E’ stato difficile spiegare le ragioni di un governo con gli ex comunisti?

«No. L’ambiente era conservatore ma sufficientemente pragmatico per capire che a noi veniva chiesto di dare una risposta immediata a due problemi enormi: la campagna vaccinale  e la strategia sulla montagna di debito che ci portiamo in casa col Recovery plan. Ho trovato interlocutori attenti e d’accordo sul fatto che è meglio cercare di dettare un’agenda piuttosto che sparare nella chiglia».

Questo è un viatico per una Lega egemone nel Centrodestra italiano?

«La premessa è semplice: ci sono strategie per cercare di vincere le elezioni e strategie per cercare di governare i fenomeni.
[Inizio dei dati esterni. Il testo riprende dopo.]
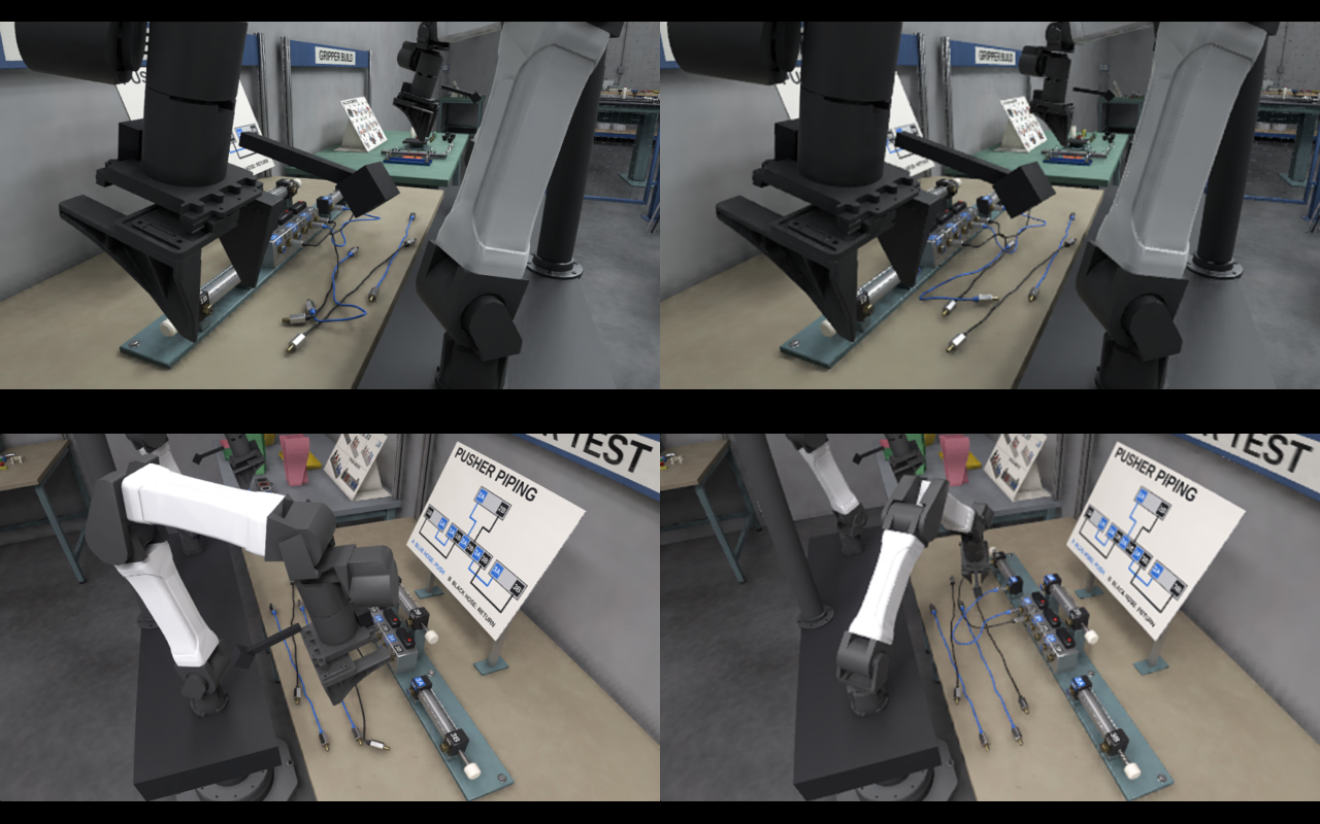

Noi crediamo di essere una forza di governo, con una salda esperienza amministrativa dai risultati ben visibili. Questo comporta delle responsabilità in più. Certo, l’attuale è un governo di unità nazionale dove non si può imporre una linea tout-court. Possiamo lavorare, però, perché il risultato per gli Italiani sia migliore. E sarà proprio questo risultato ad essere valutato dagli elettori».